4. Training Feedback.  Overall 3.74 for the quarter on a 5 scale.

PEMP  Notable Outcomes

Outcome:  Review Incidents Quarterly and Determine whether they are within our acceptable risk envelope.

Our review of Q3 incidents suggests nothing but exceedingly minor and recoverable disruption to scientific work, and nothing that is outside our acceptable risk envelope. Incident quantities and costs are well within expected numbers.  No scientific data was lost in any of these efforts, and disruption was limited to the time needed to clean up compromised systems.  

We continue to observe an increase in successful malicious code infections which are being caught quickly by a new device we have procured for this purpose.  The impact of these infections has continued to be very limited and many of the infections are on guest/transient systems.  Some of this increase is related to how these infections are being caught and recorded; specifically, more of these infections are now being caught by a particular cyber security perimeter detection device that may, before, have been caught and cleaned by antivirus (which might or might show up as an event depending on how quickly A/V caught the infection).

Overall, LBL is managing to the risk profile we have agreed to, and we continue to observe the risks and demonstrated vulnerabilities 

Outcome: Review program to ensure it does not unduly or inefficiently disrupt scientific work.

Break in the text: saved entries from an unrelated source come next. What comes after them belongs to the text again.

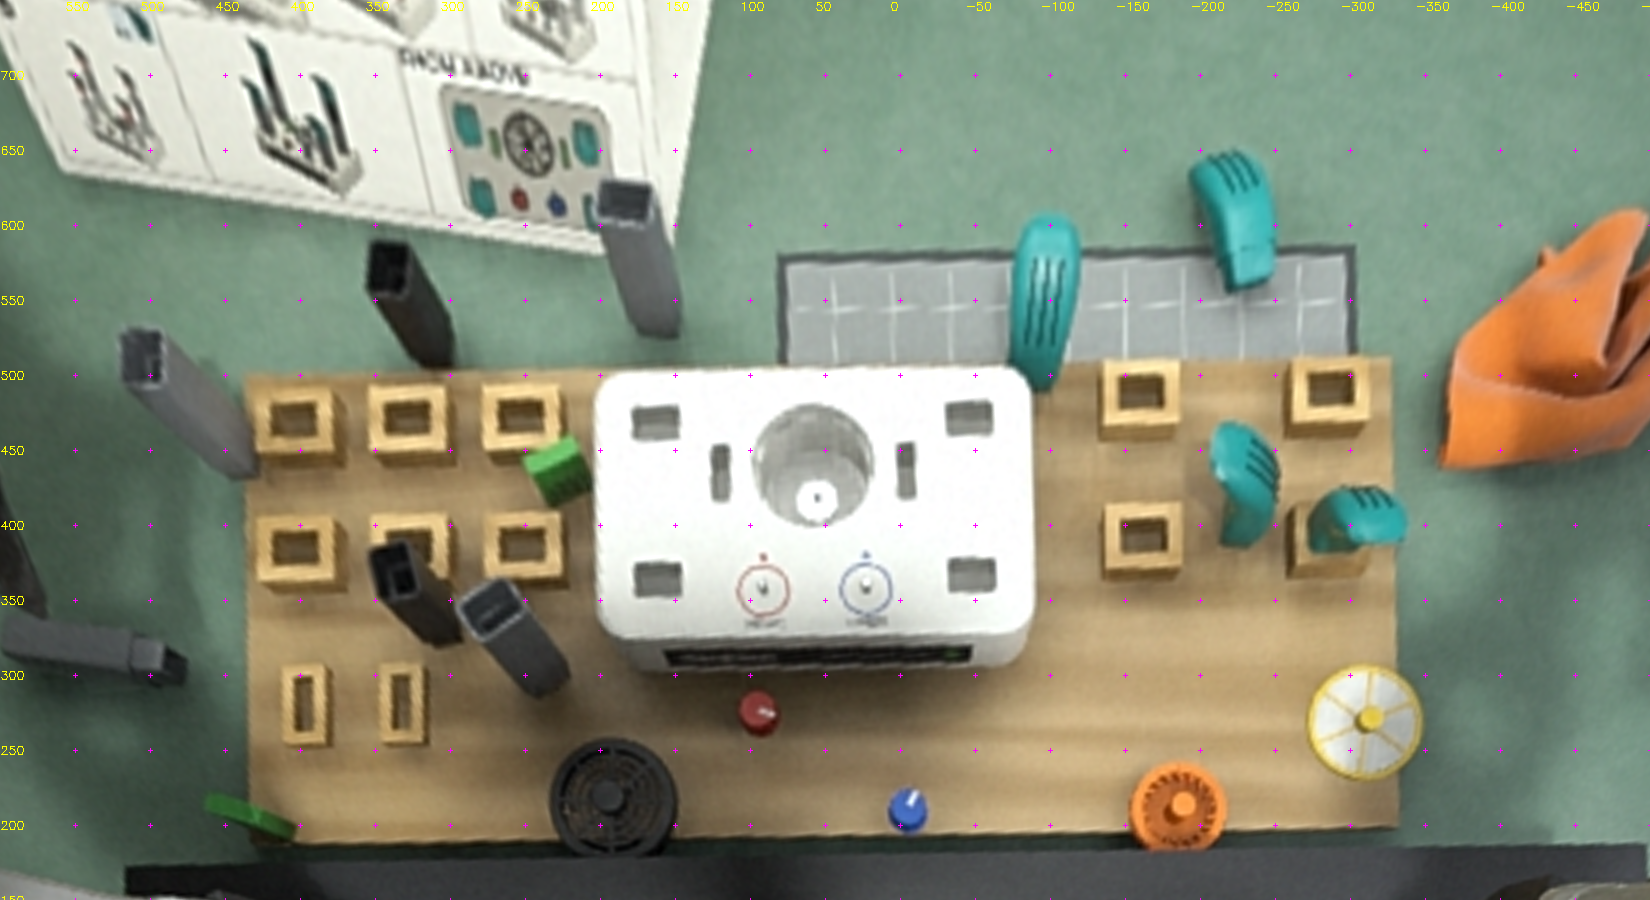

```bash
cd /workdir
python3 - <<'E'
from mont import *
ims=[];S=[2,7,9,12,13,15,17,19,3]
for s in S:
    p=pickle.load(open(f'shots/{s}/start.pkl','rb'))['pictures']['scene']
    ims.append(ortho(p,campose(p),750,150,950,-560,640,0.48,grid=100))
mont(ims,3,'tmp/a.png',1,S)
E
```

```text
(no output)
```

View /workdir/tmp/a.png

The Q3 IT Division Peer Review commended Berkeley Lab for how it has achieved an appropriate balance between cyber security and scientific freedom. Continued evaluation of this will take place in Q4.

Other Issues/ Concerns

  • Expected transition to Risk Management Approach and CAS will require close coordination with BSO to meet everyone's needs.
  • Expected transition of S&S Cyber to Overhead and uncertainty regarding WFO tax may present challenges.
  • Growth of Laboratory leads to new employees - need to make sure we maintain a security aware culture.
  • Some proposed legislation would require OMB to monitor agencies at the level of minutae.  If applied to Laboratories, will be highly costly and misleading.  Transition of cyber security locus of responsibility in .gov to DHS presents unknown challenges/complexities.